Summary of "OCYA - Lori Pullium"
Overview
Lori Pullium (master life coach, trauma‑informed specialist, Christian counselor) taught on spiritual formation and how beliefs shape mental and emotional health. She shared her testimony — 19 years sober, a sexual abuse survivor, and a former trauma specialist at Grace Centers of Hope — to illustrate how encountering Jesus changed her internal formation.
Core message: formation is always happening (often subconsciously). If you are being formed, you must decide whether the world’s lies or God’s truth will shape your beliefs, thoughts, feelings, identity and behavior.
Key concepts and short definitions
- Formation vs transformation
- Formation: giving shape — ongoing, often subconscious.
- Transformation: change that happens as you surrender to the Holy Spirit (caterpillar → butterfly metaphor).
- Core beliefs: deep, often subconscious assumptions about God, yourself and others; they drive thoughts → emotions → behaviors.
- Trauma: what happens inside you after adverse experiences (not just the event itself).
- False self / survival strategies: adaptations formed to survive pain or abandonment (people‑pleasing, hyper‑independence, invisibility, perfectionism, emotional numbness).
- Emotional issues framed spiritually:
- Anxiety: hyper‑control, fear‑based (sometimes a spirit of control).
- Depression: disconnection (from God, identity, relationships).
- Overthinking: trying to manage survival through certainty.
- Loneliness: self‑protection that prevents intimacy.
Practical lifestyle and emotional‑health tips
- Be intentional about what you consume
- Monitor media, social feeds, algorithms, music and shows. These shape attention, desires and beliefs like food shapes the body.
- Check your core beliefs
- Ask: What do I really believe about God, myself and others? Beliefs are the root of anxious, depressive or addictive patterns.
- Disciple your feelings (don’t dismiss them)

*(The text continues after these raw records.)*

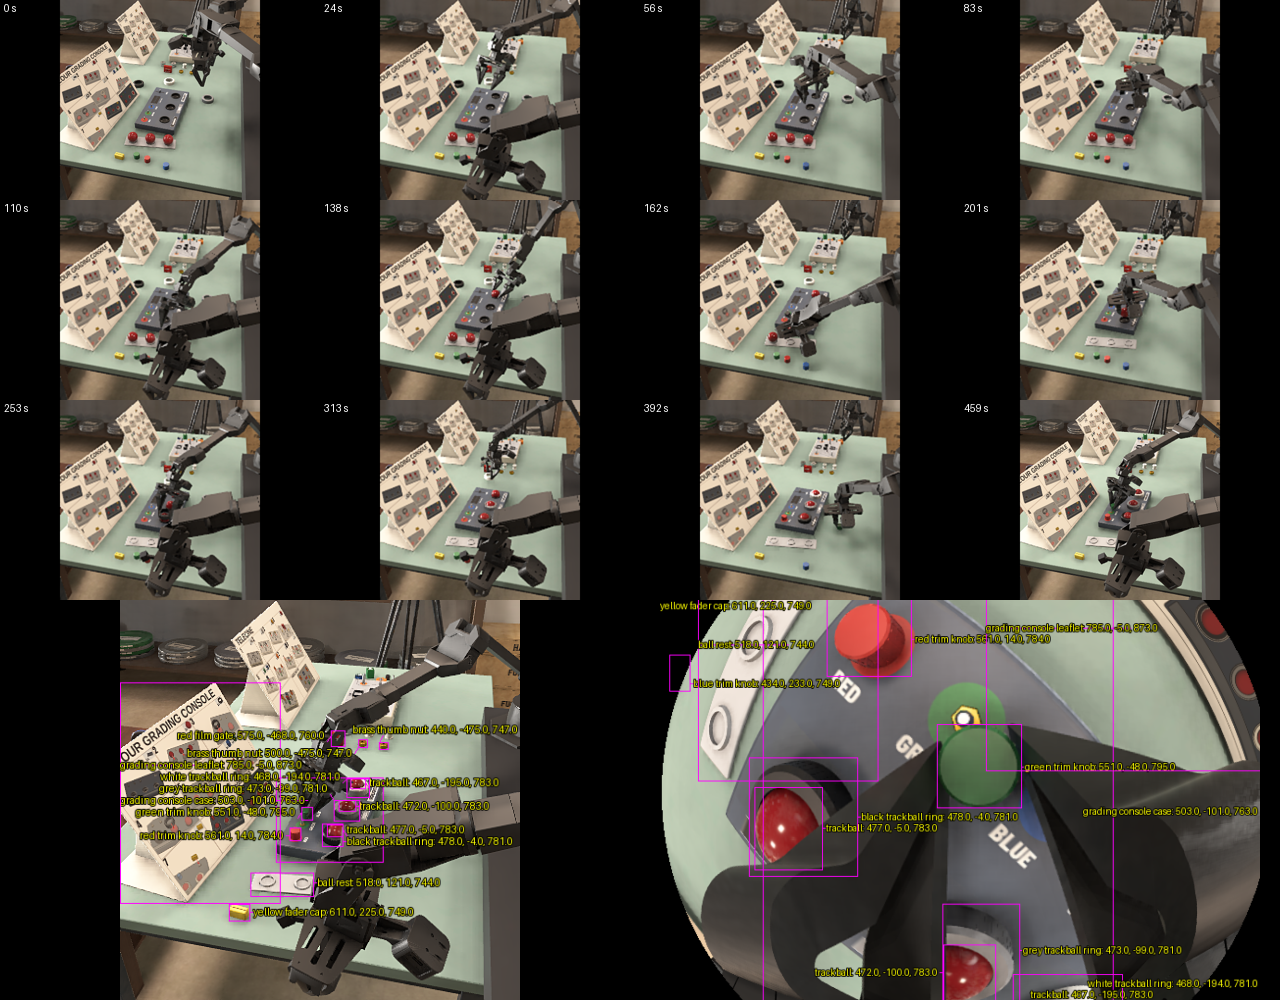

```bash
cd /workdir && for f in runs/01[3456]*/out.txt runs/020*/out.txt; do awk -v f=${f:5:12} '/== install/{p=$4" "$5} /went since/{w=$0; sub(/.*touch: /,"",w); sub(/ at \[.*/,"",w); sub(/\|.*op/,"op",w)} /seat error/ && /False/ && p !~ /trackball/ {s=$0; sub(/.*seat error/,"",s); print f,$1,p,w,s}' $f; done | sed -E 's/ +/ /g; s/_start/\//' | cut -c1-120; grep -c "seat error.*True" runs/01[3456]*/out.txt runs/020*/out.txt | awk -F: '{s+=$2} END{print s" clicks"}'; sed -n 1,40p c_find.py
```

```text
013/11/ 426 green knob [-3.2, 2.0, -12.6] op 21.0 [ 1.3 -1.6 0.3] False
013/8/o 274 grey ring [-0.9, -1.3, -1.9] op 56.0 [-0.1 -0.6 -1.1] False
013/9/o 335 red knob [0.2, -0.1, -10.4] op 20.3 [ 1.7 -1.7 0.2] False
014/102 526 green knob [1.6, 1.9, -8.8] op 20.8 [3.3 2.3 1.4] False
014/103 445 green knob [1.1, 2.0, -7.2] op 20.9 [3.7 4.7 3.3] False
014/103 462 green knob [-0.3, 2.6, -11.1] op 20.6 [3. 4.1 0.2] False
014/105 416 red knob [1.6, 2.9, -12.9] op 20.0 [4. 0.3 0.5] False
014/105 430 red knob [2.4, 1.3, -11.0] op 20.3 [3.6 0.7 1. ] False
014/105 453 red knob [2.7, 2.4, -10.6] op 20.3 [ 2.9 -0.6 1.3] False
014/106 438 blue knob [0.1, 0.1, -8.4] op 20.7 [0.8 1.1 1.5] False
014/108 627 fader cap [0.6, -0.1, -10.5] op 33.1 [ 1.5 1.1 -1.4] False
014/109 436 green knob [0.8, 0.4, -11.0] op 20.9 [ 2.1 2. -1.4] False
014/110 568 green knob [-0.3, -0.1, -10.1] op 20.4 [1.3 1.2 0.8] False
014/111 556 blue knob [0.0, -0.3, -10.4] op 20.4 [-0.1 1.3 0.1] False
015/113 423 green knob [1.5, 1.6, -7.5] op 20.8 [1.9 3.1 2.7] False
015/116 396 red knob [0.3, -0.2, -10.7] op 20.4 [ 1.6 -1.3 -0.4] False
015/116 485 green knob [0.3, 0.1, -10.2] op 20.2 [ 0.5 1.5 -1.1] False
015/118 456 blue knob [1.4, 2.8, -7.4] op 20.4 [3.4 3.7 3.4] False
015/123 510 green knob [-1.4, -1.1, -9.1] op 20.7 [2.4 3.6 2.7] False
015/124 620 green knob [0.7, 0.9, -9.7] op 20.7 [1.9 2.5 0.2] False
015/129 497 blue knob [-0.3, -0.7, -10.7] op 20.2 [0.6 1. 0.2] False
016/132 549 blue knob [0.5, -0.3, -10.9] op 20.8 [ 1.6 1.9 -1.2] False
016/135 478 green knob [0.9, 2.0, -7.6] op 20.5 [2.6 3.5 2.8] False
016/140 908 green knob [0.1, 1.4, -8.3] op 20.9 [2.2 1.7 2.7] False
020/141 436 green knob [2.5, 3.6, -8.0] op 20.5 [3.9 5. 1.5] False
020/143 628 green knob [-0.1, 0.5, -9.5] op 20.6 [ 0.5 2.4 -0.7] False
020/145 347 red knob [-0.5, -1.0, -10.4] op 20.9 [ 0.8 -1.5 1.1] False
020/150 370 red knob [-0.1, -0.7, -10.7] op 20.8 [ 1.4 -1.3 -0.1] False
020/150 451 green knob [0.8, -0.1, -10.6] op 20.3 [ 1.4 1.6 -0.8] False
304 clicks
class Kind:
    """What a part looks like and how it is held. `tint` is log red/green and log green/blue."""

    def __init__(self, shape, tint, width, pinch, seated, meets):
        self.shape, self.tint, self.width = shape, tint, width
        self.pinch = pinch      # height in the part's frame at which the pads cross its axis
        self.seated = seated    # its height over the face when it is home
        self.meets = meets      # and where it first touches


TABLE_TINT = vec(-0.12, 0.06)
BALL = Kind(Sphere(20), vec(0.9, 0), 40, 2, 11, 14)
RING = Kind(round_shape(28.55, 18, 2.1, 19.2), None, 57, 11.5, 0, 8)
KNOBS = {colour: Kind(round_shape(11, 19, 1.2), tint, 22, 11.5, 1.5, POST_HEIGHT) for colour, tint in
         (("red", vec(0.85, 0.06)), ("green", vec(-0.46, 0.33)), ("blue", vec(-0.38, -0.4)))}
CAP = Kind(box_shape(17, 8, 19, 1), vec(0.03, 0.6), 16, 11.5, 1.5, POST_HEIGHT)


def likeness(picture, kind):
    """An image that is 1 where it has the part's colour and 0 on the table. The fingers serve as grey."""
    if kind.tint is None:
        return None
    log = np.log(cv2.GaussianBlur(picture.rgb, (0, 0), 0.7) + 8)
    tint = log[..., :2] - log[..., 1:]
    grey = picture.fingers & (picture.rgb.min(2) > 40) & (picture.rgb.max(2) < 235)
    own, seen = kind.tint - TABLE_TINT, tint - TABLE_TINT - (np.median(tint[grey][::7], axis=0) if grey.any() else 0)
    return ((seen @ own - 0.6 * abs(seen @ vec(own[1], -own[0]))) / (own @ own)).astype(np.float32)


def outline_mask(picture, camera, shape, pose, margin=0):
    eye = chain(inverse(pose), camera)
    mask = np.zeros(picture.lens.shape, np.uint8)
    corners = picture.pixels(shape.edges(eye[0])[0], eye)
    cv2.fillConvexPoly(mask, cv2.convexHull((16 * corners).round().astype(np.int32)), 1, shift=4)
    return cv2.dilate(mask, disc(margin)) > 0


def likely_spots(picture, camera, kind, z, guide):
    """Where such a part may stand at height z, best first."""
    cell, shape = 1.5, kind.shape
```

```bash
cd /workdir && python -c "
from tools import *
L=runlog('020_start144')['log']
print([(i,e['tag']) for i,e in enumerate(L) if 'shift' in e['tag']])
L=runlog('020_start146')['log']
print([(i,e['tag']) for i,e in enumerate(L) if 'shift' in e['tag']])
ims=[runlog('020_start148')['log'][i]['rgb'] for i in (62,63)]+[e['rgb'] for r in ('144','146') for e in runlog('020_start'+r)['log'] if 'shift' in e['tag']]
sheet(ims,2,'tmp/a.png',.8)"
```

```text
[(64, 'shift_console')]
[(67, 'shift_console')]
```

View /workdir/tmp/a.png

- Feelings are real signals but not always facts. Tell your feelings the truth (truth = Jesus/Scripture), not your own “truths.”
- Replace lies with truth
- Learn and rehearse core biblical truths to counter false assumptions (see “Core truths about God” below).
- Align through spiritual practices
- Prayer, worship, confession, surrender and community (prayer teams, altar time) are ways to align with God’s truth and let the Holy Spirit reshape you.
- Specific approaches for common struggles
- Anxiety: identify the fear, steward practical areas (finances, relationships) and rehearse God’s truth; medication or clinical help can be appropriate when advised by professionals.
- Depression: reconnect (spiritually and relationally) — seek community and truth about identity.
- Overthinking: stop seeking certainty in the world; remind yourself of God’s certainty (His presence and love).
- Loneliness: pursue embodied community and Spirit‑filled gatherings rather than only digital connections.
- Addiction and compulsive behaviors
- Behavior change alone (willpower, white knuckling) rarely lasts unless underlying beliefs and identity are transformed.
- Healing process (simple sequence)
- Truth → identity → freedom → overflowing love. Truth heals false selves by gently exposing they’re no longer needed.
Practical steps she offered (explicit)
- Identify what is shaping you (media, friends, religion, family patterns).
- Name false beliefs and ask whether they reflect God’s character.
- Replace lies with established truths — repeat and rehearse them.
- Use worship, prayer, community, and ministry help (counseling, coaching, prayer teams) to receive transformation.
- When ready, surrender false beliefs and ask Jesus to form you (invitation to altar/prayer).
Core truths about God (Lori’s list)
- God is love and that love is not conditional.
- God is truth — Jesus is “the way, the truth and the life.”
- God is good even when life is painful.
- God is near (He will never leave or forsake you).
- God is Father (not a slavemaster or taskmaster).
Notable practical / counseling points
- Thoughts alter brain chemistry — sustained false thinking changes physiology; work on beliefs, not only thought patterns.
- Cognitive Behavioral Therapy (CBT) can help, but if core beliefs about God or identity are false, changing thoughts alone may be insufficient.
- Emotional issues often labeled as “mental health disorders” can be reframed as emotional‑health problems rooted in beliefs and relationships; clinical treatment and medication may still be appropriate as part of care.
Invitation and ministry context
Lori invited listeners to respond by praying, coming to the altar, or receiving prayer from prayer warriors. She emphasized that spiritual formation happens in worship and community. She credited OCYA leadership (Kate and Danielle), slide design by Alyssa, and referenced her book: Emotionally Free and Spiritually Whole.
Notable locations, people and resources mentioned
- Speaker: Lori Pullium — master life coach, trauma specialist, Christian counselor; author of Emotionally Free and Spiritually Whole; 19 years sober.
- Organization / ministry: OCYA (event host); Grace Centers of Hope (Pontiac) — Lori worked there for nine years.
- Leaders mentioned: Kate and Danielle (OCYA leadership); Alyssa (slide designer).
- Cities referenced for mission/service: Detroit and Pontiac.